Project 99 pushes for dramatic workplace diversity change


Early morning meetings, traveling from Boston to New York: It sounds like a jet-set life for the well-traveled recent Babson grads, who have amassed impressive resumes working for the likes of Accenture, Goldman Sachs, EY and more.

They easily could have gone the corporate path to success. Instead, they detoured to social entrepreneurship, which hasn’t been easy for Yulkendy Valdez and Josuel Plasencia, co-founders of Project 99. They know, if you’re pushing for 30 percent workforce diversity by 2030, you have to start early—and work tirelessly.

“Young professionals want to be at the forefront of cultural change at their companies,” says Valdez. “Yet one in five find the workplace grueling or threatening—that’s not just millennials.”
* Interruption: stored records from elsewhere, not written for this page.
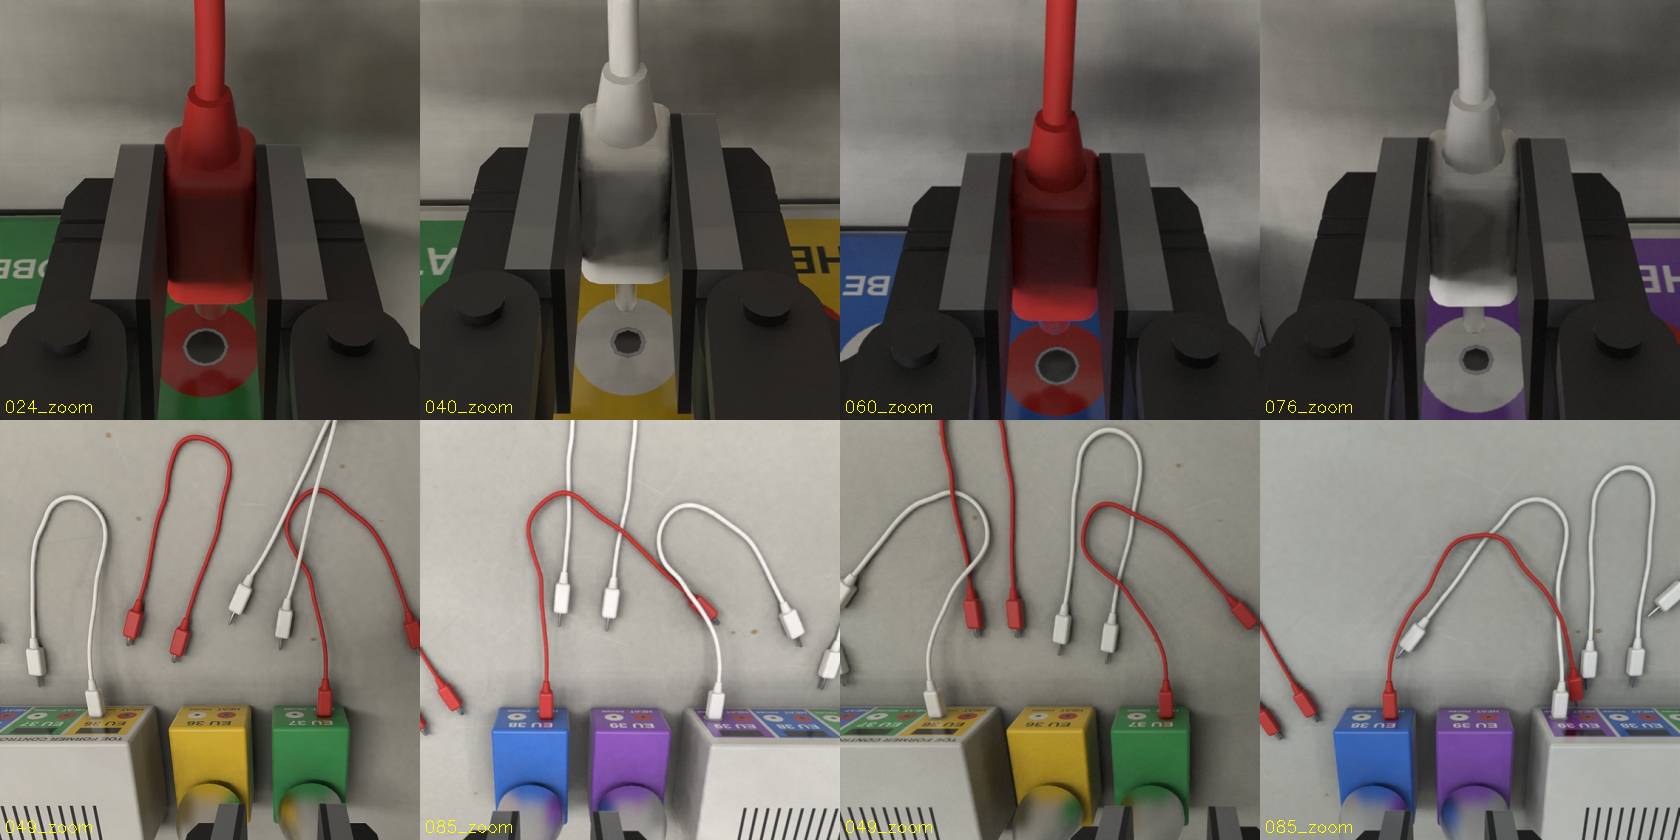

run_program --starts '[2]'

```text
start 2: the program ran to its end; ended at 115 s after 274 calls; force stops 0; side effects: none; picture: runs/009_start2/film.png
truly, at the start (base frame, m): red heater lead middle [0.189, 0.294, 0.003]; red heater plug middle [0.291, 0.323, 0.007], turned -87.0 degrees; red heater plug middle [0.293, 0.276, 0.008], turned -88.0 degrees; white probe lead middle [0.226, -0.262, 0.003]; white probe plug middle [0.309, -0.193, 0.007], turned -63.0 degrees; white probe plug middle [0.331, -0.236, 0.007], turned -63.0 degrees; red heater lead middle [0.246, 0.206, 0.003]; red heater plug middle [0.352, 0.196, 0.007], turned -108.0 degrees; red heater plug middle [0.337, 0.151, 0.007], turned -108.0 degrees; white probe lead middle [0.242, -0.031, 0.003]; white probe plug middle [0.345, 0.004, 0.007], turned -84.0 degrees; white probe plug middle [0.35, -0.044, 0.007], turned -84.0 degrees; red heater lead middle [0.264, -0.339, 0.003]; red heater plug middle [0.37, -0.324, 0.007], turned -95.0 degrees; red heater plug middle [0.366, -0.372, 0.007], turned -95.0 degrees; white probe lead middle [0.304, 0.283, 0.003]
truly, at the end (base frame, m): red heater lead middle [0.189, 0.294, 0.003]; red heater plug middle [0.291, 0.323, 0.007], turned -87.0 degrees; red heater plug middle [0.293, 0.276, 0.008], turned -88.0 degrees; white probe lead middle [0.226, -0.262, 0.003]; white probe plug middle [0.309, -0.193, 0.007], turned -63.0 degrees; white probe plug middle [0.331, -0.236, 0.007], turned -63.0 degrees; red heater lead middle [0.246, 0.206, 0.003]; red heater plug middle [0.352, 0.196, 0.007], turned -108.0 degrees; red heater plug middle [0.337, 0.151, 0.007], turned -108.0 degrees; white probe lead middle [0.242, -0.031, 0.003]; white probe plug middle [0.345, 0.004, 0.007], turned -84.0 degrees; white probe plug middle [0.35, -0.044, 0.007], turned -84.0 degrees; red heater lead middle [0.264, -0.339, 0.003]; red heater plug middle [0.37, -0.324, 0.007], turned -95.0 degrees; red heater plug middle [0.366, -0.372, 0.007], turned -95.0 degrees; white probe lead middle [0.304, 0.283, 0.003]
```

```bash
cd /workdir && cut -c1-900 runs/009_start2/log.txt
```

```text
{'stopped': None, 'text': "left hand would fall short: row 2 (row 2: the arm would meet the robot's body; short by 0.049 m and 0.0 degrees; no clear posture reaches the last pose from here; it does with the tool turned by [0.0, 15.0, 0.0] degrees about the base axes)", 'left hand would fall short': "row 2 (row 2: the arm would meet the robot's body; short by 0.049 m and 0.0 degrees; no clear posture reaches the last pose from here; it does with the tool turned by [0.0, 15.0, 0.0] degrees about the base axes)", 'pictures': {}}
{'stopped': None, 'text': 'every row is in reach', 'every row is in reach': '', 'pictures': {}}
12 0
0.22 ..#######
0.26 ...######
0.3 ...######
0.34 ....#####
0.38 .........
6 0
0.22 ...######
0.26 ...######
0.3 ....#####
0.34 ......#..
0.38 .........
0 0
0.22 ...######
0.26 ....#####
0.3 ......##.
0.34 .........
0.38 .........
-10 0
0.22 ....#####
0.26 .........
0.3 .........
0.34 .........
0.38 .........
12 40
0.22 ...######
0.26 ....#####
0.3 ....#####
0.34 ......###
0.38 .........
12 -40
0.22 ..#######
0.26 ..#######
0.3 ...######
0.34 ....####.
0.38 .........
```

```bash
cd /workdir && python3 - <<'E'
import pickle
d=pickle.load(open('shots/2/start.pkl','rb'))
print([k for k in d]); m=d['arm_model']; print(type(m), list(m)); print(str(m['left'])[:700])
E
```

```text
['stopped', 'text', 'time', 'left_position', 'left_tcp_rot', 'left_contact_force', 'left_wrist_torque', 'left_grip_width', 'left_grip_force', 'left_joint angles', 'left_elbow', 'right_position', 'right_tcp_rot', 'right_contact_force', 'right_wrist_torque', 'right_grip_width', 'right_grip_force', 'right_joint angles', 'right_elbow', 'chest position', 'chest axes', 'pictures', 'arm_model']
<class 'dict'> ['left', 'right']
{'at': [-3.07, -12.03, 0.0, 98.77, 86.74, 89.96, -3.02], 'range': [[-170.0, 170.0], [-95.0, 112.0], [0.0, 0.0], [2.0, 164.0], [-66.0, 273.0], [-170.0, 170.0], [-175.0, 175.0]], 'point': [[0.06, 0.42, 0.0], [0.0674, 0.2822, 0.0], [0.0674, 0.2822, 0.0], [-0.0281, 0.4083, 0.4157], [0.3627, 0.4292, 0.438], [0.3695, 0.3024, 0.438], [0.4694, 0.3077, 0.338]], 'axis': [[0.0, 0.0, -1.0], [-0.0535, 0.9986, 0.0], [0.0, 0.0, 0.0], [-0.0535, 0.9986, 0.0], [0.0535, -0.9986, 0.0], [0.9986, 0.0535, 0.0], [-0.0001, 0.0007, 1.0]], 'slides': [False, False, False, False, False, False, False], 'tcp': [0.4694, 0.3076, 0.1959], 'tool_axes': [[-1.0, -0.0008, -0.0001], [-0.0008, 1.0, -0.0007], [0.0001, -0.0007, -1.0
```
Valdez and Plasencia have seen firsthand the problem of acclimating to corporate culture, where young professionals of color are three times more likely to quit than their counterparts. The problem is not just cultural, says Plasencia. It’s financial, too. American companies are losing $64 billion a year through retention failure—and spending another $8 billion to combat it.

But dealing with such sensitive topics as race, gender and identity has been what Valdez calls “taboo in the work place,” and so, effective communication is often legally charged, fear-driven and complicated.

“There has been a lot of questioning of whether diversity initiatives can work. At Project 99, we believe they can work if you address the elephant in the room, which is equity. It is tough, but if you’re a growing company and you want ROI, you have to leverage diversity,” Valdez says.

The diversity and inclusion dilemma is a much-discussed topic of late, with companies attempting to hire a more culturally diverse team, only to lose them once they’re hired and trained.

Black and Latinx young professionals feed a massive talent pool, but very little exists internally to support the growth and success of these workers. So Project 99 offers an array of corporate training that Plasencia and Valdez say cultivates safety, authentic conversation and action.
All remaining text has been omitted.